Phase transition in saturated porous media: Pore-fluid segregation in consolidation

Consider the consolidation process typical of soils; this phenomenon is expected not to exhibit a unique state of equilibrium, depending on external loading   and constitutive parameters. Beyond the standard solution also, pore-fluid segregation can arise. Pore-fluid segregation has been recognized as a phenomenon typical of the short time behavior of a saturated porous slab or a saturated porous sphere, during consolidation. In both circumstances, the Biot three-dimensional model provides time increasing values of the water pressure (and fluid mass density) at the center of the slab (or of the sphere), at early times, if the Lamé constant μμ of the skeleton is different from zero.

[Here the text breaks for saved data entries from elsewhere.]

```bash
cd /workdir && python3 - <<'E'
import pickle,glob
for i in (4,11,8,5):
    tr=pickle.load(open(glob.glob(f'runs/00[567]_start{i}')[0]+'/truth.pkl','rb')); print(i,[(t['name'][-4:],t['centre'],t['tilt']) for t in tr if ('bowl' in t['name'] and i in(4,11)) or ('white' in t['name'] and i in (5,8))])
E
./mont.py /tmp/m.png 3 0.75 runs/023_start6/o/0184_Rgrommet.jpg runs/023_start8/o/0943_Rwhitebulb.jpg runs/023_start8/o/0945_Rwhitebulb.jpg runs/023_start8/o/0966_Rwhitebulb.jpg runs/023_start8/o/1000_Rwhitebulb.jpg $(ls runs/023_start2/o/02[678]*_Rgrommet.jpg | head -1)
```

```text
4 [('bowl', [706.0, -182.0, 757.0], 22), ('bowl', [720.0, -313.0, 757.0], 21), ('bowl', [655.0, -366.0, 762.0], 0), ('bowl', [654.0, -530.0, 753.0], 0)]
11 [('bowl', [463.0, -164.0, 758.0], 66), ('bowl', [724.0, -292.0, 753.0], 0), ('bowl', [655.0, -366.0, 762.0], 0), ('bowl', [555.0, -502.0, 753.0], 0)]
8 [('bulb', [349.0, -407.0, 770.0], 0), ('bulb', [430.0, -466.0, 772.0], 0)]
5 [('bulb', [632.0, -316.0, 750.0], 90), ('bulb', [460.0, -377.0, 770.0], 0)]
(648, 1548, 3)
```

This localized pore-fluid segregation is known in the literature as the Mandel–Cryer effect. In this paper, a nonlinear poromechanical model is formulated. The model is able to describe the occurrence of two states of equilibrium and the switching from one to the other by considering a kind of phase transition. Extending the classical Biot theory, a more than quadratic strain energy potential is postulated, depending on the strain of the porous material and the variation of the fluid mass density (measured with respect to the skeleton reference volume). When the consolidating pressure is strong enough, the existence of two distinct minima is proven.

► In this paper, we consider the problem of pore-fluid segregation in porous media. ► We generalize the linear Biot theory. ► We use a Landau–Ginzburg-like approach. ► We prove the existence of phase transition and study its characteristics.